Two novel lanthanide coordination polymers, [Eu(2)(EBTC)(DMF)(5)(NO(3))(2)]·DMF (1) and [Eu(2)(BBTC)(1.5)(CH(3)OH)(2)(H(2)O)(2)]·7DMF·HNO(3) (2) (EBTC(4-) = 1,1'-ethynebenzene-3,3',5,5'-tetracarboxylate; BBTC(4-) = 1,1'-butadiynebenzene-3,3',5,5'-tetracarboxylate), were successfully synthesized from conjugated ligands of EBTC(4-) and BBTC(4-). Although the two tetracarboxylate ligands have similar structures, their different rigidity/flexibility results in quite different networks upon complexation. Complex 1 has a two-dimensional (2-D) layered structure with two crystallographically independent Eu(3+) ions, one in a distorted monocapped square-antiprism and the other in a distorted square-antiprism coordination geometry. Complex 2 exhibits a three-dimensional (3-D) porous framework, with one type of Eu(3+) in a distorted square-antiprism and the other in a trigondodecahedron environment.
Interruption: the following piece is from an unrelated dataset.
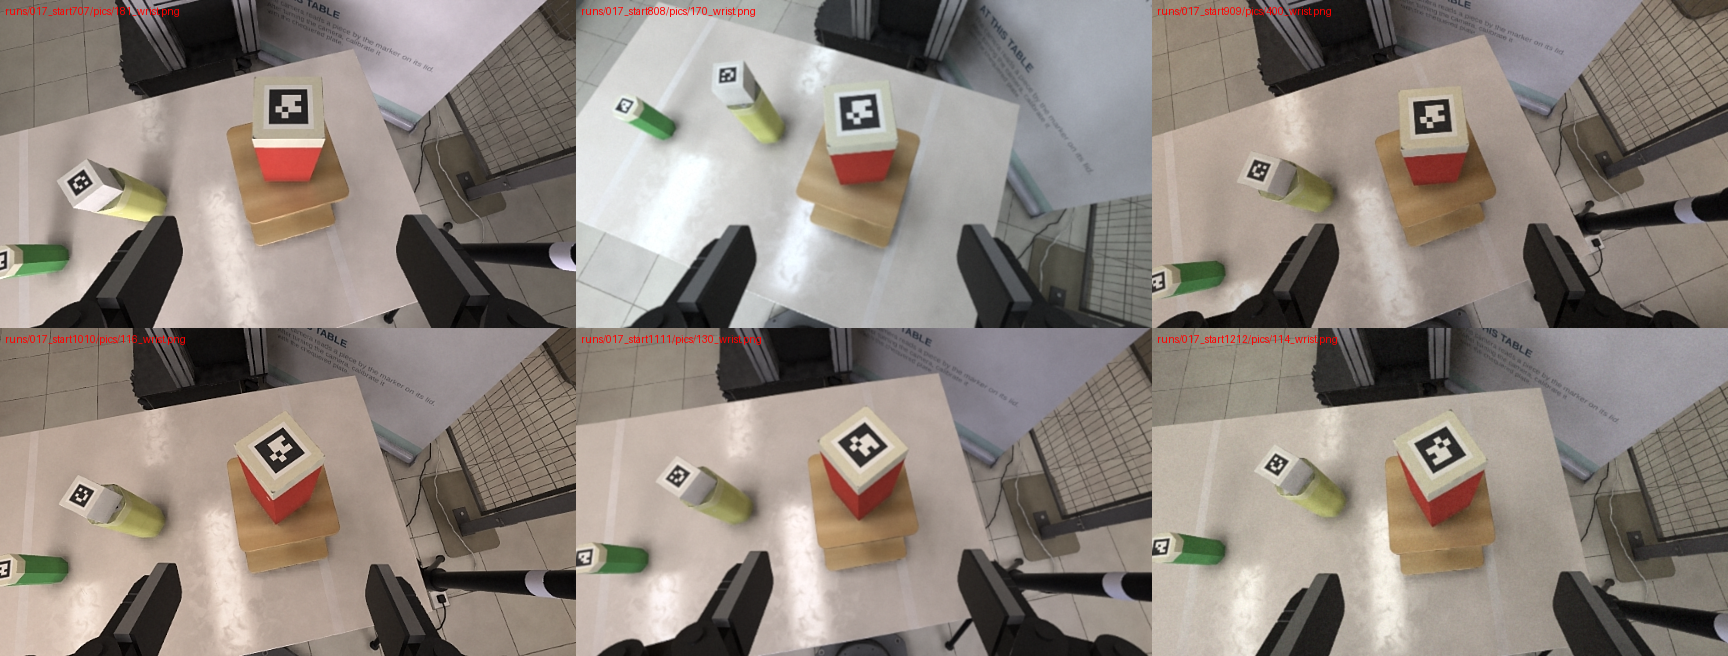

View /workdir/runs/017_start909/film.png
Both 1 and 2 emit the intensely red characteristic luminescence of Eu(3+) ion at room temperature, with a long lifetime of up to 1.3 and 0.7 ms, respectively, during which the ligand emission of EBTC(4-)/BBTC(4-) was quenched by the Eu(3+) ion, indicating the existence of efficient energy transfer between the conjugated ligand of EBTC(4-)/BBTC(4-) and the Eu(3+) ion. Thus, both EBTC(4-) and BBTC(4-) are ideal ligands with an "antenna" effect for the Eu(3+) ion. The two complexes show the single-ion magnetic behaviors of Eu(3+) with strong spin-orbit coupling interactions even if there are shorter distances (5.714 Å for 1 versus 4.275 and 5.360 Å for 2) between the neighboring Eu(3+) ions connected by oxygen atoms of the tetracarboxylates.